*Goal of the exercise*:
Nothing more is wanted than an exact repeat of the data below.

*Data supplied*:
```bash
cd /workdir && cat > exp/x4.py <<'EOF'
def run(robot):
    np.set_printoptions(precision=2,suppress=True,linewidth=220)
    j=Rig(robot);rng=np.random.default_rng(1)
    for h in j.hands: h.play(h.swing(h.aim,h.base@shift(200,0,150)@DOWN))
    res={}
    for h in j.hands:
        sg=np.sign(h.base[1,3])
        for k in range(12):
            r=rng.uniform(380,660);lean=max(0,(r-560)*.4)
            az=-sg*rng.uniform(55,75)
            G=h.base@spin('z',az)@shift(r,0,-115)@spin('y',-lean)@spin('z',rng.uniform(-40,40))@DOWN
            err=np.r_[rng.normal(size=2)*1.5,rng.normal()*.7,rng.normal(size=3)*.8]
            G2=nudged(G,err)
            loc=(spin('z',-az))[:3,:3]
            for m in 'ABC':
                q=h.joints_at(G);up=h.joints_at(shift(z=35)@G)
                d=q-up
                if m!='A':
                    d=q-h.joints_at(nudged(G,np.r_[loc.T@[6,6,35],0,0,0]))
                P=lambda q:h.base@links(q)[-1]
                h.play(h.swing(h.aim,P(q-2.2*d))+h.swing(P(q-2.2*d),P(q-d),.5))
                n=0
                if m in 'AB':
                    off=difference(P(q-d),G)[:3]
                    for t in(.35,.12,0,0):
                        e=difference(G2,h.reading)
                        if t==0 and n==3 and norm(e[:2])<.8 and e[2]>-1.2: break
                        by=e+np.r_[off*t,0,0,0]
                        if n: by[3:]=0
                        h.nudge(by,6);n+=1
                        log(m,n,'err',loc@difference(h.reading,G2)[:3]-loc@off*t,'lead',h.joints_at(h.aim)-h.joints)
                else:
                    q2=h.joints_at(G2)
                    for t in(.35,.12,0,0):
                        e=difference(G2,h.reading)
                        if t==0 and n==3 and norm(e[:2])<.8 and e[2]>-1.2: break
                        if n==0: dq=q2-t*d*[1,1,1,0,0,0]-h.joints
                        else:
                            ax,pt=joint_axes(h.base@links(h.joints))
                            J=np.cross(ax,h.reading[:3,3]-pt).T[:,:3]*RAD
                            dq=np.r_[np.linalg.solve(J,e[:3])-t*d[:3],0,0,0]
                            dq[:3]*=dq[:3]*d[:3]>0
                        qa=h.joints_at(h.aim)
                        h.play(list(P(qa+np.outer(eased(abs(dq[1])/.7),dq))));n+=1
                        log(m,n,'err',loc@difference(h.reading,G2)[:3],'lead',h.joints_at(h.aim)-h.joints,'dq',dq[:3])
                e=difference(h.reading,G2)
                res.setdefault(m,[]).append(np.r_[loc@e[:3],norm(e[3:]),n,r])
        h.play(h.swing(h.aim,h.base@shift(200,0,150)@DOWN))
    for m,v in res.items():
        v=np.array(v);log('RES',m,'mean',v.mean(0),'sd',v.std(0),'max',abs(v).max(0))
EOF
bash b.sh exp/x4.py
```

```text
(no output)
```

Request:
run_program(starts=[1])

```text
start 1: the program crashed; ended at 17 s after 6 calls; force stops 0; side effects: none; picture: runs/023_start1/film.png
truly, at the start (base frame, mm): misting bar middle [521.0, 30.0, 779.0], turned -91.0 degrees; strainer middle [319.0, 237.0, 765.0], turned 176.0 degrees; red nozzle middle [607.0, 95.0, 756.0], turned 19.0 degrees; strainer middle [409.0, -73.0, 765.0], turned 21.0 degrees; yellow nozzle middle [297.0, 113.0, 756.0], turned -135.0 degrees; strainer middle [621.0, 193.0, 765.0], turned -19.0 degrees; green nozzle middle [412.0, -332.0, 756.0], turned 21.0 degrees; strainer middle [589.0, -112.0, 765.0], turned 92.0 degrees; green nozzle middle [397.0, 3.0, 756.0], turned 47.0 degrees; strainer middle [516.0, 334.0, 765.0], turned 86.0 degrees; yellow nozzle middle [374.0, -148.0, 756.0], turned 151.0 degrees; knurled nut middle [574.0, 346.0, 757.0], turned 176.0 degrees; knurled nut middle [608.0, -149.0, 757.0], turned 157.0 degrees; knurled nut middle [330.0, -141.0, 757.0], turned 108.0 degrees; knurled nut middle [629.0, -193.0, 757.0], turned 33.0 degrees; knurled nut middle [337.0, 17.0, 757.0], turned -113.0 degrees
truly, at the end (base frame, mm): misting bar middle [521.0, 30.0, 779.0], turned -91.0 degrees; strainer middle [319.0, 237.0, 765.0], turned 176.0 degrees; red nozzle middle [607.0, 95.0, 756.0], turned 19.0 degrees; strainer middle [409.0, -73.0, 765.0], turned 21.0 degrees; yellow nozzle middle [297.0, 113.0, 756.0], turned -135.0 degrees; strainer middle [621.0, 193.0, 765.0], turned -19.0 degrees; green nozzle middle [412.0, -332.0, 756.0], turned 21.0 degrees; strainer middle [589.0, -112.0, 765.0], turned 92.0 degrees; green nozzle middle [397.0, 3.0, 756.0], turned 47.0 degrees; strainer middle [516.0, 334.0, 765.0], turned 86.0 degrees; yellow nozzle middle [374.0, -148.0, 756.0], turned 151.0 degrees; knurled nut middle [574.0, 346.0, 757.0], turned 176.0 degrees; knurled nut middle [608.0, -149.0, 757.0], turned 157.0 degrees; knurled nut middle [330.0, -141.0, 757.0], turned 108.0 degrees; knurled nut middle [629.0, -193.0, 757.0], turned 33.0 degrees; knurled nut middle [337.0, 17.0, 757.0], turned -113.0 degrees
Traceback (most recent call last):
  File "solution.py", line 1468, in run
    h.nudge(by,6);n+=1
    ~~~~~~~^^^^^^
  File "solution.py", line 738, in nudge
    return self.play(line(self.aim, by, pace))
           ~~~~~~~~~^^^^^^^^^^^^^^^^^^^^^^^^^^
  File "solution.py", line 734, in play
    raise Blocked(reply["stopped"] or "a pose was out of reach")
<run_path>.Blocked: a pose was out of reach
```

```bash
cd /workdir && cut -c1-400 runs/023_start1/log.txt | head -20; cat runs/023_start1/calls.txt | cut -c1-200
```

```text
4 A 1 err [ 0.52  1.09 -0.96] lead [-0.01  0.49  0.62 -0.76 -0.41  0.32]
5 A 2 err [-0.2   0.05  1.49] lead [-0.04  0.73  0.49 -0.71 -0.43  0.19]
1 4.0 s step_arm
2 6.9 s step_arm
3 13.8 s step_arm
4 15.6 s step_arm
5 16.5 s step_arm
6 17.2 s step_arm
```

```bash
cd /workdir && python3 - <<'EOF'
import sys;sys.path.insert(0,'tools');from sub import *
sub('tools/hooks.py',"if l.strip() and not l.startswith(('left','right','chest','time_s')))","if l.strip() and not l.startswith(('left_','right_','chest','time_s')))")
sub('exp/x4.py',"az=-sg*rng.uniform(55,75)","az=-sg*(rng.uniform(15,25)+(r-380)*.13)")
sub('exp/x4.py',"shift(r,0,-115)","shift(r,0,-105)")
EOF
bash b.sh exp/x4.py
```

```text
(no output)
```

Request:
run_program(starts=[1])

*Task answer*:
```bash
cd /workdir && cat > exp/x4.py <<'EOF'
def run(robot):
    np.set_printoptions(precision=2,suppress=True,linewidth=220)
    j=Rig(robot);rng=np.random.default_rng(1)
    for h in j.hands: h.play(h.swing(h.aim,h.base@shift(200,0,150)@DOWN))
    res={}
    for h in j.hands:
        sg=np.sign(h.base[1,3])
        for k in range(12):
            r=rng.uniform(380,660);lean=max(0,(r-560)*.4)
            az=-sg*rng.uniform(55,75)
            G=h.base@spin('z',az)@shift(r,0,-115)@spin('y',-lean)@spin('z',rng.uniform(-40,40))@DOWN
            err=np.r_[rng.normal(size=2)*1.5,rng.normal()*.7,rng.normal(size=3)*.8]
            G2=nudged(G,err)
            loc=(spin('z',-az))[:3,:3]
            for m in 'ABC':
                q=h.joints_at(G);up=h.joints_at(shift(z=35)@G)
                d=q-up
                if m!='A':
                    d=q-h.joints_at(nudged(G,np.r_[loc.T@[6,6,35],0,0,0]))
                P=lambda q:h.base@links(q)[-1]
                h.play(h.swing(h.aim,P(q-2.2*d))+h.swing(P(q-2.2*d),P(q-d),.5))
                n=0
                if m in 'AB':
                    off=difference(P(q-d),G)[:3]
                    for t in(.35,.12,0,0):
                        e=difference(G2,h.reading)
                        if t==0 and n==3 and norm(e[:2])<.8 and e[2]>-1.2: break
                        by=e+np.r_[off*t,0,0,0]
                        if n: by[3:]=0
                        h.nudge(by,6);n+=1
                        log(m,n,'err',loc@difference(h.reading,G2)[:3]-loc@off*t,'lead',h.joints_at(h.aim)-h.joints)
                else:
                    q2=h.joints_at(G2)
                    for t in(.35,.12,0,0):
                        e=difference(G2,h.reading)
                        if t==0 and n==3 and norm(e[:2])<.8 and e[2]>-1.2: break
                        if n==0: dq=q2-t*d*[1,1,1,0,0,0]-h.joints
                        else:
                            ax,pt=joint_axes(h.base@links(h.joints))
                            J=np.cross(ax,h.reading[:3,3]-pt).T[:,:3]*RAD
                            dq=np.r_[np.linalg.solve(J,e[:3])-t*d[:3],0,0,0]
                            dq[:3]*=dq[:3]*d[:3]>0
                        qa=h.joints_at(h.aim)
                        h.play(list(P(qa+np.outer(eased(abs(dq[1])/.7),dq))));n+=1
                        log(m,n,'err',loc@difference(h.reading,G2)[:3],'lead',h.joints_at(h.aim)-h.joints,'dq',dq[:3])
                e=difference(h.reading,G2)
                res.setdefault(m,[]).append(np.r_[loc@e[:3],norm(e[3:]),n,r])
        h.play(h.swing(h.aim,h.base@shift(200,0,150)@DOWN))
    for m,v in res.items():
        v=np.array(v);log('RES',m,'mean',v.mean(0),'sd',v.std(0),'max',abs(v).max(0))
EOF
bash b.sh exp/x4.py
```

```text
(no output)
```

Request:
run_program(starts=[1])

```text
start 1: the program crashed; ended at 17 s after 6 calls; force stops 0; side effects: none; picture: runs/023_start1/film.png
truly, at the start (base frame, mm): misting bar middle [521.0, 30.0, 779.0], turned -91.0 degrees; strainer middle [319.0, 237.0, 765.0], turned 176.0 degrees; red nozzle middle [607.0, 95.0, 756.0], turned 19.0 degrees; strainer middle [409.0, -73.0, 765.0], turned 21.0 degrees; yellow nozzle middle [297.0, 113.0, 756.0], turned -135.0 degrees; strainer middle [621.0, 193.0, 765.0], turned -19.0 degrees; green nozzle middle [412.0, -332.0, 756.0], turned 21.0 degrees; strainer middle [589.0, -112.0, 765.0], turned 92.0 degrees; green nozzle middle [397.0, 3.0, 756.0], turned 47.0 degrees; strainer middle [516.0, 334.0, 765.0], turned 86.0 degrees; yellow nozzle middle [374.0, -148.0, 756.0], turned 151.0 degrees; knurled nut middle [574.0, 346.0, 757.0], turned 176.0 degrees; knurled nut middle [608.0, -149.0, 757.0], turned 157.0 degrees; knurled nut middle [330.0, -141.0, 757.0], turned 108.0 degrees; knurled nut middle [629.0, -193.0, 757.0], turned 33.0 degrees; knurled nut middle [337.0, 17.0, 757.0], turned -113.0 degrees
truly, at the end (base frame, mm): misting bar middle [521.0, 30.0, 779.0], turned -91.0 degrees; strainer middle [319.0, 237.0, 765.0], turned 176.0 degrees; red nozzle middle [607.0, 95.0, 756.0], turned 19.0 degrees; strainer middle [409.0, -73.0, 765.0], turned 21.0 degrees; yellow nozzle middle [297.0, 113.0, 756.0], turned -135.0 degrees; strainer middle [621.0, 193.0, 765.0], turned -19.0 degrees; green nozzle middle [412.0, -332.0, 756.0], turned 21.0 degrees; strainer middle [589.0, -112.0, 765.0], turned 92.0 degrees; green nozzle middle [397.0, 3.0, 756.0], turned 47.0 degrees; strainer middle [516.0, 334.0, 765.0], turned 86.0 degrees; yellow nozzle middle [374.0, -148.0, 756.0], turned 151.0 degrees; knurled nut middle [574.0, 346.0, 757.0], turned 176.0 degrees; knurled nut middle [608.0, -149.0, 757.0], turned 157.0 degrees; knurled nut middle [330.0, -141.0, 757.0], turned 108.0 degrees; knurled nut middle [629.0, -193.0, 757.0], turned 33.0 degrees; knurled nut middle [337.0, 17.0, 757.0], turned -113.0 degrees
Traceback (most recent call last):
  File "solution.py", line 1468, in run
    h.nudge(by,6);n+=1
    ~~~~~~~^^^^^^
  File "solution.py", line 738, in nudge
    return self.play(line(self.aim, by, pace))
           ~~~~~~~~~^^^^^^^^^^^^^^^^^^^^^^^^^^
  File "solution.py", line 734, in play
    raise Blocked(reply["stopped"] or "a pose was out of reach")
<run_path>.Blocked: a pose was out of reach
```

```bash
cd /workdir && cut -c1-400 runs/023_start1/log.txt | head -20; cat runs/023_start1/calls.txt | cut -c1-200
```

```text
4 A 1 err [ 0.52  1.09 -0.96] lead [-0.01  0.49  0.62 -0.76 -0.41  0.32]
5 A 2 err [-0.2   0.05  1.49] lead [-0.04  0.73  0.49 -0.71 -0.43  0.19]
1 4.0 s step_arm
2 6.9 s step_arm
3 13.8 s step_arm
4 15.6 s step_arm
5 16.5 s step_arm
6 17.2 s step_arm
```

```bash
cd /workdir && python3 - <<'EOF'
import sys;sys.path.insert(0,'tools');from sub import *
sub('tools/hooks.py',"if l.strip() and not l.startswith(('left','right','chest','time_s')))","if l.strip() and not l.startswith(('left_','right_','chest','time_s')))")
sub('exp/x4.py',"az=-sg*rng.uniform(55,75)","az=-sg*(rng.uniform(15,25)+(r-380)*.13)")
sub('exp/x4.py',"shift(r,0,-115)","shift(r,0,-105)")
EOF
bash b.sh exp/x4.py
```

```text
(no output)
```

Request:
run_program(starts=[1])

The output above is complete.